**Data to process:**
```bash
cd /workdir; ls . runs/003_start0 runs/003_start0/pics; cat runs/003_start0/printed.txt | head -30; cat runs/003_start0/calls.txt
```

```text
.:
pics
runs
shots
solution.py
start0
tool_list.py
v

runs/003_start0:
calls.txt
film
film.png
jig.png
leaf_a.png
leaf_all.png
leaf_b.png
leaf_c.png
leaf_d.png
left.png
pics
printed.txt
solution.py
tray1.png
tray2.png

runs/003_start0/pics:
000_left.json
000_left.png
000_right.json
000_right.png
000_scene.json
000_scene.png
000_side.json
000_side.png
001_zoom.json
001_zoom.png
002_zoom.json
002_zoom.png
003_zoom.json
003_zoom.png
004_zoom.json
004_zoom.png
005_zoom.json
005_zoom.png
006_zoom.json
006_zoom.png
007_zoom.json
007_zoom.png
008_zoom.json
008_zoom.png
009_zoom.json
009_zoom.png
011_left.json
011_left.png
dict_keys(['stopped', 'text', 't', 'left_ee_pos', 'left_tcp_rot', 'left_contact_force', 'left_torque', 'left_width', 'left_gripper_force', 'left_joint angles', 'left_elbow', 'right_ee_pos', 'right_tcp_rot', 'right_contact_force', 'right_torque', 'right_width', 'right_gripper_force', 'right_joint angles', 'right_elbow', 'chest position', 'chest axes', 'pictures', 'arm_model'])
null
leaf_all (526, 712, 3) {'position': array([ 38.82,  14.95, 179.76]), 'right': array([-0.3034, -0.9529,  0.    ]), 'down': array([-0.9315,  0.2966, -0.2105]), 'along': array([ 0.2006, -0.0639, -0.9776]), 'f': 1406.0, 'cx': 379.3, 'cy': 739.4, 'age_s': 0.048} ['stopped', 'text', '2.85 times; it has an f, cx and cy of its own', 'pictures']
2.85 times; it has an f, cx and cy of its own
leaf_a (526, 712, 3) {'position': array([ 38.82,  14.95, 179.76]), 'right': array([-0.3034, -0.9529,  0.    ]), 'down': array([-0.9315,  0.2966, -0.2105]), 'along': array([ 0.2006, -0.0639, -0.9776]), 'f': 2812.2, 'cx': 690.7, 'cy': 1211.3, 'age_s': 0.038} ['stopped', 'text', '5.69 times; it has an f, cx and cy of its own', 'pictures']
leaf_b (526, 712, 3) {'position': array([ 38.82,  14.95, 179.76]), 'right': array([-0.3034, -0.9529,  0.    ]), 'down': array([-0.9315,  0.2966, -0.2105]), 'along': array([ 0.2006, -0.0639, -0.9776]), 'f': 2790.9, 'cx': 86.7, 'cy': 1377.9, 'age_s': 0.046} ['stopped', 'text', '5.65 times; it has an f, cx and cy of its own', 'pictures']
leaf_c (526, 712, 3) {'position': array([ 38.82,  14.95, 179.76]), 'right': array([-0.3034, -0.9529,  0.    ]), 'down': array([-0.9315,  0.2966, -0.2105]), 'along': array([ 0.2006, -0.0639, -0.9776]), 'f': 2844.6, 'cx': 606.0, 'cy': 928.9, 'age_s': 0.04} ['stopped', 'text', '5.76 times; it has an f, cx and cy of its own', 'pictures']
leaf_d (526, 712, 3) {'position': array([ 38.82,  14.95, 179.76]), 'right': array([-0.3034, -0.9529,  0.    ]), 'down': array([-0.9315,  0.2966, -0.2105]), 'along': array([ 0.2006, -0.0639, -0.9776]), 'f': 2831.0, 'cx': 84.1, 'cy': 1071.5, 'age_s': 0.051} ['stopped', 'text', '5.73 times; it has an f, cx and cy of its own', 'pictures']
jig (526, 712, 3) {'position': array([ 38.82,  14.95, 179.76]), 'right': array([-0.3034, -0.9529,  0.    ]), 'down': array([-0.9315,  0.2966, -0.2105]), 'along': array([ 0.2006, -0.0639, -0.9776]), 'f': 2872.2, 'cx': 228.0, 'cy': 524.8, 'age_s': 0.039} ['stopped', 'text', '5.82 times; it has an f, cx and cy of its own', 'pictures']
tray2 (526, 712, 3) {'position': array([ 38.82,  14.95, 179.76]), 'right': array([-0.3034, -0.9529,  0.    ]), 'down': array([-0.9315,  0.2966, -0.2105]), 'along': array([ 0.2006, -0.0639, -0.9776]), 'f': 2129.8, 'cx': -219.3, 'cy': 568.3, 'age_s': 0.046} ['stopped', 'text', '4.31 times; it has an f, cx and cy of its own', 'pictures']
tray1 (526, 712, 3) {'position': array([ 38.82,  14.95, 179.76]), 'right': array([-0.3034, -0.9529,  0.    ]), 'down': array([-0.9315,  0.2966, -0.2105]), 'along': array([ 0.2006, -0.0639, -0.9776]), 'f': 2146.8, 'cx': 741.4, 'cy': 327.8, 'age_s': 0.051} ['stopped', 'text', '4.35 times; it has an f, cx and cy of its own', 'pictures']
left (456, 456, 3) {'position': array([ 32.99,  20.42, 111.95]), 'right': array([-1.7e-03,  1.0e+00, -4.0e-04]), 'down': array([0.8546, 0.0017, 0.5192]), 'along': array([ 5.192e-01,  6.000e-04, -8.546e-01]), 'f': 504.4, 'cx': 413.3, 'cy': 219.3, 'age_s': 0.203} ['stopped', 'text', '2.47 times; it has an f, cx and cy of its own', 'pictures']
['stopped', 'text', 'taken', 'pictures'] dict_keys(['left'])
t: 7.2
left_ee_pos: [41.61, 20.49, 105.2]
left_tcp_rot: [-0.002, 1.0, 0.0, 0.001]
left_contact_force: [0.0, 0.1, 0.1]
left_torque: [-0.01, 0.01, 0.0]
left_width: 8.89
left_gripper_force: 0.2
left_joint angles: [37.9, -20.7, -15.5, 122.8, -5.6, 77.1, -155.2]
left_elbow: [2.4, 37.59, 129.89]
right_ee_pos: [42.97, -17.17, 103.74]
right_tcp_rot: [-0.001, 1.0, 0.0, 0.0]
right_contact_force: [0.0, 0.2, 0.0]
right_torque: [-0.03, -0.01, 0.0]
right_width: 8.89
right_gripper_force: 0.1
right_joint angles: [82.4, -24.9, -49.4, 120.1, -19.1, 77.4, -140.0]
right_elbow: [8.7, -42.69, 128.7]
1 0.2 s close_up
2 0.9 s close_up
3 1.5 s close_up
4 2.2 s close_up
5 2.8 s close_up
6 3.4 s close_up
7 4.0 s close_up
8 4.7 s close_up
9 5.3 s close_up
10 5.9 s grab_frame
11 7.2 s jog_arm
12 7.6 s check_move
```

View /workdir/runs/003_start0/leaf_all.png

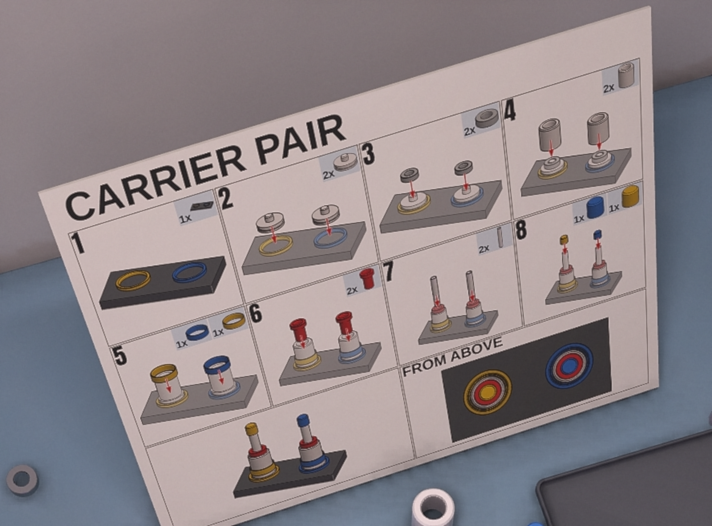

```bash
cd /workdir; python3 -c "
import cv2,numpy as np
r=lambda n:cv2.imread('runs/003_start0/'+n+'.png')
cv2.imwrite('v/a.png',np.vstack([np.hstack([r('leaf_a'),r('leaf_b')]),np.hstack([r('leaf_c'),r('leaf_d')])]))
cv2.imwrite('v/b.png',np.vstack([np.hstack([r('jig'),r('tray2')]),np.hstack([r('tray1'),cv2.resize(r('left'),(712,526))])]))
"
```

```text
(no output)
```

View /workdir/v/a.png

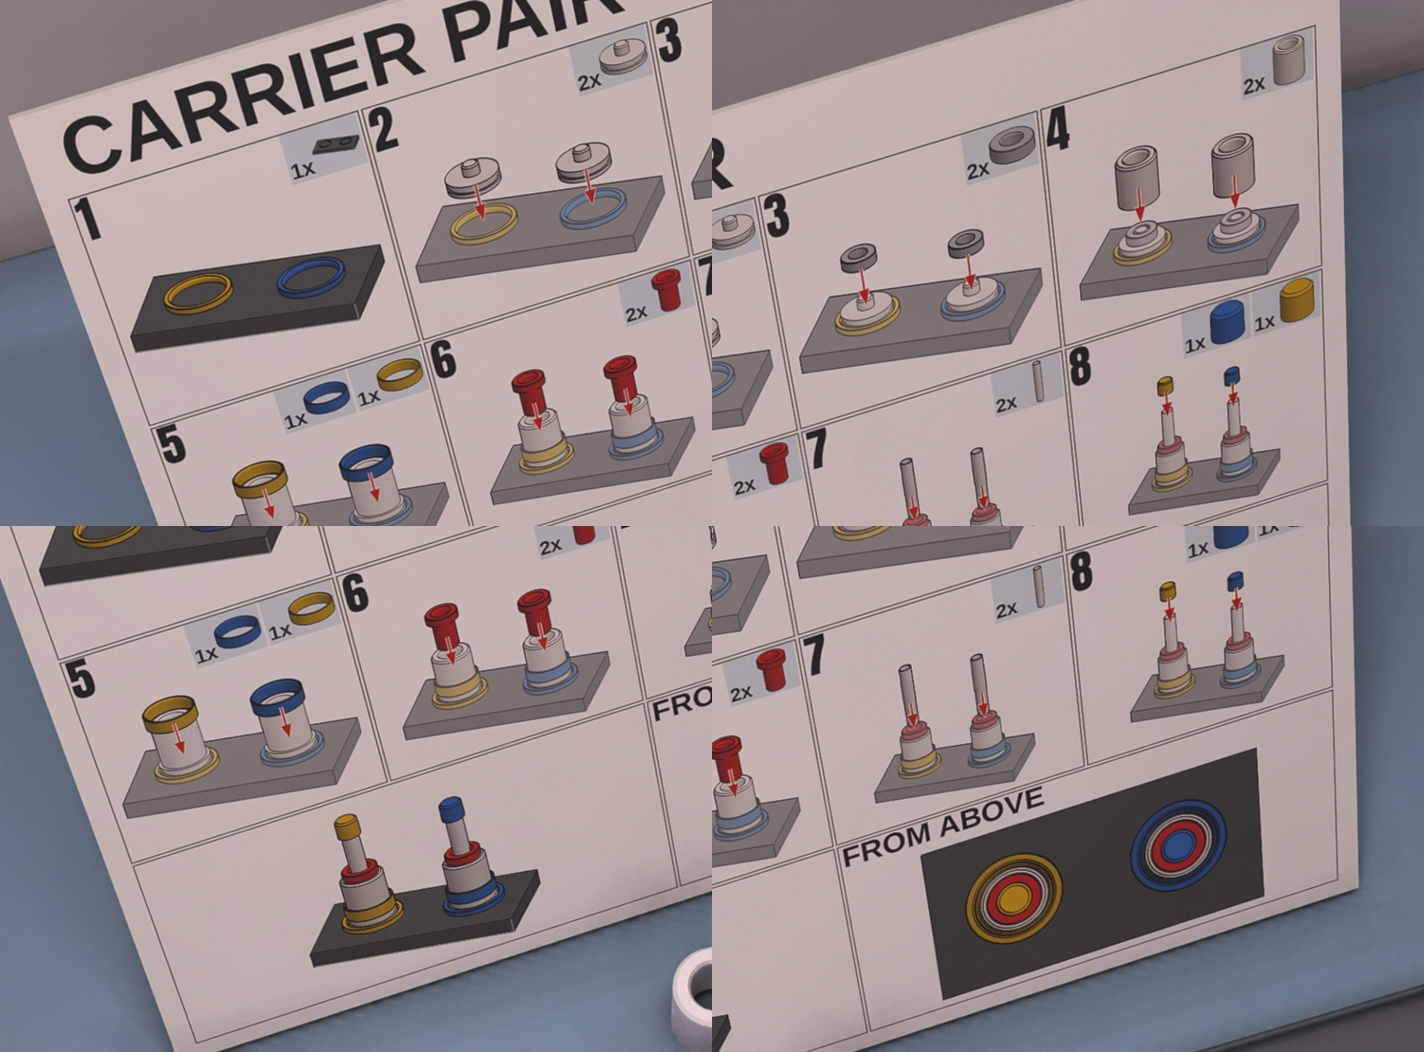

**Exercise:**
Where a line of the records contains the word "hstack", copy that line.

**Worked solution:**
cv2.imwrite('v/a.png',np.vstack([np.hstack([r('leaf_a'),r('leaf_b')]),np.hstack([r('leaf_c'),r('leaf_d')])]))
cv2.imwrite('v/b.png',np.vstack([np.hstack([r('jig'),r('tray2')]),np.hstack([r('tray1'),cv2.resize(r('left'),(712,526))])]))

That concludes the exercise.